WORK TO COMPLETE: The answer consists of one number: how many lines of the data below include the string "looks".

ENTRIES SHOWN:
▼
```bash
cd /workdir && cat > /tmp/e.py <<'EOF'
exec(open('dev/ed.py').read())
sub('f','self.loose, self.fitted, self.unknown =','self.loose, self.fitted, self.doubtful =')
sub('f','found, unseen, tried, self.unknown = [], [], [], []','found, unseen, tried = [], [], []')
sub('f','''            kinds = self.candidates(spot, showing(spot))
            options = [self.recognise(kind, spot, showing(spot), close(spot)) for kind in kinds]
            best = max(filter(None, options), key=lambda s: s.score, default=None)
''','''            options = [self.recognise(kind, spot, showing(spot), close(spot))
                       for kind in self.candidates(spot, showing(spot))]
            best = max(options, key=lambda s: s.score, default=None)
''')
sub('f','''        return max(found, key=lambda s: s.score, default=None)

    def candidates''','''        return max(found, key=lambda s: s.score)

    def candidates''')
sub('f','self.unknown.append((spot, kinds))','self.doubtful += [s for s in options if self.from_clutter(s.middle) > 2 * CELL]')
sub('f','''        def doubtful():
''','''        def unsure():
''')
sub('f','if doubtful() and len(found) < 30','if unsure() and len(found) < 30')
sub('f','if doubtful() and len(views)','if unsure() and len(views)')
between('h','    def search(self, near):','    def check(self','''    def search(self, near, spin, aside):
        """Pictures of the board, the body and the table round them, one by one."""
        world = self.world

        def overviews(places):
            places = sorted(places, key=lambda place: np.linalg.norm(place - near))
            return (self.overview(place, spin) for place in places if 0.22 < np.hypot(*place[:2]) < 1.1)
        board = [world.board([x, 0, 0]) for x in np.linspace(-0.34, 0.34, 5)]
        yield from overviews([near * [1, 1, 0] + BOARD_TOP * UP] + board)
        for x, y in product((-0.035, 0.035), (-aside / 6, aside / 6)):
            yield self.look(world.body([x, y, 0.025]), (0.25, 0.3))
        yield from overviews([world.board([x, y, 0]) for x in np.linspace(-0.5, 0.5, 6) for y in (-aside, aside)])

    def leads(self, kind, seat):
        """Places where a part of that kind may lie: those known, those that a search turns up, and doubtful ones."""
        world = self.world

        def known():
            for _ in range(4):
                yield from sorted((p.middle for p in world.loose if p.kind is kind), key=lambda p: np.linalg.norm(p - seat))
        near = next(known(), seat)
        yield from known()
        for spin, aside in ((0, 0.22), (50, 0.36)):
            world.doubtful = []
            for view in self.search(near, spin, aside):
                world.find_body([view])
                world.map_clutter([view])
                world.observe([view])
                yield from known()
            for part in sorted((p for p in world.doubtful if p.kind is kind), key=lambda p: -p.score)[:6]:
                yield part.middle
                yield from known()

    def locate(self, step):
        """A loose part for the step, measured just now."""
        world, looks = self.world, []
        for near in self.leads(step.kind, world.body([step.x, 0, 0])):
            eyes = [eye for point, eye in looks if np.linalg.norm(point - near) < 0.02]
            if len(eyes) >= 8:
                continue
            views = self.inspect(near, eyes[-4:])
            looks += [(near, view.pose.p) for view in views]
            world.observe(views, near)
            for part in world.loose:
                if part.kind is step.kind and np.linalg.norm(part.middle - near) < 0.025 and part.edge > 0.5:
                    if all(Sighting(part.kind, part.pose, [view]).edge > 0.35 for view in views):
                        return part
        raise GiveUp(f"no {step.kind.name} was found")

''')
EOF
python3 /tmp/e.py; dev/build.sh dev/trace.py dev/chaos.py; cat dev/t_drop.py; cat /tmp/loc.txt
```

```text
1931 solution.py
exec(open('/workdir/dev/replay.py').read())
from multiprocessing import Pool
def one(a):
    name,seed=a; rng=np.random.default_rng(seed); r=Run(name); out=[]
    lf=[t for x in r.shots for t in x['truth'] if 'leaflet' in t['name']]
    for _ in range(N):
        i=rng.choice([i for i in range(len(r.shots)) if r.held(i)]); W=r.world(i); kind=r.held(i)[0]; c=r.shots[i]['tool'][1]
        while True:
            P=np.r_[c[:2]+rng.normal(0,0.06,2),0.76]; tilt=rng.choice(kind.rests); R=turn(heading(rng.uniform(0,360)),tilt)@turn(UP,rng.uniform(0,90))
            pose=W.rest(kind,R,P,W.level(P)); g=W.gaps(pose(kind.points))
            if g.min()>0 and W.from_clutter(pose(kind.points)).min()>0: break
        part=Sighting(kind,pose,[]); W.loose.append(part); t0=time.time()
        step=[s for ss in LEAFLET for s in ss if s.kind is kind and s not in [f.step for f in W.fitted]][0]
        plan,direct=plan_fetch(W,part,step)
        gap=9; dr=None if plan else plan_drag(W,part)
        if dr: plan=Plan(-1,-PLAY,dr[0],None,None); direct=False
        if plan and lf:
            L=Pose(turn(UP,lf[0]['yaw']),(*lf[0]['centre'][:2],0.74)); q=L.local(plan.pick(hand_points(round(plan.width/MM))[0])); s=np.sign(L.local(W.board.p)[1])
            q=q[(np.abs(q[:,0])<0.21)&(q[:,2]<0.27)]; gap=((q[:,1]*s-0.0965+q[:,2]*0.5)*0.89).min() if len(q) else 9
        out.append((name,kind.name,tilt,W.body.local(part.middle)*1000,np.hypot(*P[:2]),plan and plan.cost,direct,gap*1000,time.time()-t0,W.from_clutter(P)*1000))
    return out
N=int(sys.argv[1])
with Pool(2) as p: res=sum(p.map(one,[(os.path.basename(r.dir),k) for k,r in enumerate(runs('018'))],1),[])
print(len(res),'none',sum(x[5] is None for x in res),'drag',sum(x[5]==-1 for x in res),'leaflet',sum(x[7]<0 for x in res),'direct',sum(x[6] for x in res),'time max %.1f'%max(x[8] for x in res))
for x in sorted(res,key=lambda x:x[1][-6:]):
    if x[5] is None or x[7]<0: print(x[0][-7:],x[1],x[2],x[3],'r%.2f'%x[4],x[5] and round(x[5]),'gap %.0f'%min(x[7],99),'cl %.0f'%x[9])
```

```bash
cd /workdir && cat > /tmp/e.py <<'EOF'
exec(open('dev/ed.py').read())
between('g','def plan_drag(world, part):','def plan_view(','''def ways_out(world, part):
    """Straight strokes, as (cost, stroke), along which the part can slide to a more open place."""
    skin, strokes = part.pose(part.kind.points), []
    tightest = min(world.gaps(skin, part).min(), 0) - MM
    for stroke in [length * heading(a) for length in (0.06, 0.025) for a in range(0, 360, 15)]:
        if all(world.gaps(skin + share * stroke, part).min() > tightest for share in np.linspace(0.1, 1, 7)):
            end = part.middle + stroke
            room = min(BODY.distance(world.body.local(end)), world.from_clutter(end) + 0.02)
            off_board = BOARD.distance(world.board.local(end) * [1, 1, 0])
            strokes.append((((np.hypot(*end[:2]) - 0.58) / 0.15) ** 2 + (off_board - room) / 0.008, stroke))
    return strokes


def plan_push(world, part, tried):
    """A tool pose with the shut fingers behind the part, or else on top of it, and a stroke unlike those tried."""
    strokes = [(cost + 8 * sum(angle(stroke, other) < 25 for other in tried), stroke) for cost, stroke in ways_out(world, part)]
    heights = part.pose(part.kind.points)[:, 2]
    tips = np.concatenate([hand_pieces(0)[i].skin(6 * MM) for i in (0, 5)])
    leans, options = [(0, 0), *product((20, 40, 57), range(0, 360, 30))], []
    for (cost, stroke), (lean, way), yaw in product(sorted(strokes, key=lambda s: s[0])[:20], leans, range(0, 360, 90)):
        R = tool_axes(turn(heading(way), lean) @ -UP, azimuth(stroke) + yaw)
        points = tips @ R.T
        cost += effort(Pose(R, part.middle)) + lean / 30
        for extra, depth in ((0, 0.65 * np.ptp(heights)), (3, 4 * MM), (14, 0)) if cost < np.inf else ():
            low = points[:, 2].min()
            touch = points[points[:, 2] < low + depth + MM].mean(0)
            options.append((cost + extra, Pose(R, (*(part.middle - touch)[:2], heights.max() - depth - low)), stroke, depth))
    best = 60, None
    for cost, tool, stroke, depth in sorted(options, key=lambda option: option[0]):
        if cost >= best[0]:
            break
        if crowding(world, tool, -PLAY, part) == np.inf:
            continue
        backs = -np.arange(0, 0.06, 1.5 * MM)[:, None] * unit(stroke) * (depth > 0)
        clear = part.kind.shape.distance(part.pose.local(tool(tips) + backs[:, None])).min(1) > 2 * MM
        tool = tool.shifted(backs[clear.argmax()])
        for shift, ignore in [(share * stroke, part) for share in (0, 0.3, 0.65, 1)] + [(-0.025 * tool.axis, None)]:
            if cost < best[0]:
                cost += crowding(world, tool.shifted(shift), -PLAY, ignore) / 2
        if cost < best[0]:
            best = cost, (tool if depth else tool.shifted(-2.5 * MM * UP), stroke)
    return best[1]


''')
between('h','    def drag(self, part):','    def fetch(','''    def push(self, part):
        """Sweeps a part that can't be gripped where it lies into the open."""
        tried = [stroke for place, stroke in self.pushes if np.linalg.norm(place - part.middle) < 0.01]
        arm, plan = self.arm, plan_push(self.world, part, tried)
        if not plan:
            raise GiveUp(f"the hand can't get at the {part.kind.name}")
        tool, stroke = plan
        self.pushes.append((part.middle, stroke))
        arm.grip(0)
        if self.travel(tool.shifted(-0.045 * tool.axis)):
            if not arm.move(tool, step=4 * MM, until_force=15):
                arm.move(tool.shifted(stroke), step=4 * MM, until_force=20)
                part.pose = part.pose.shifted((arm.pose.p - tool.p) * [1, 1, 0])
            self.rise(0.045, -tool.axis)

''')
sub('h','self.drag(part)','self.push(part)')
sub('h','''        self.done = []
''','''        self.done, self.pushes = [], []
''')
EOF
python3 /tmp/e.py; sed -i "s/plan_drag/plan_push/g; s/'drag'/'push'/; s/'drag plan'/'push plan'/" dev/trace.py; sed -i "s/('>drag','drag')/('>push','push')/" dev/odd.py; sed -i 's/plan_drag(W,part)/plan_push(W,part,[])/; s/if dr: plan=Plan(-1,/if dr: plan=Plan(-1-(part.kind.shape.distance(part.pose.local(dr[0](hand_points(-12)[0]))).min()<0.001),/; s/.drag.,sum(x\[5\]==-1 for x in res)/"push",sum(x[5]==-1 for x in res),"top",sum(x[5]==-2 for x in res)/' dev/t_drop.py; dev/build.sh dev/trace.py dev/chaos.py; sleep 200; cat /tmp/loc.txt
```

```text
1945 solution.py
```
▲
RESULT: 3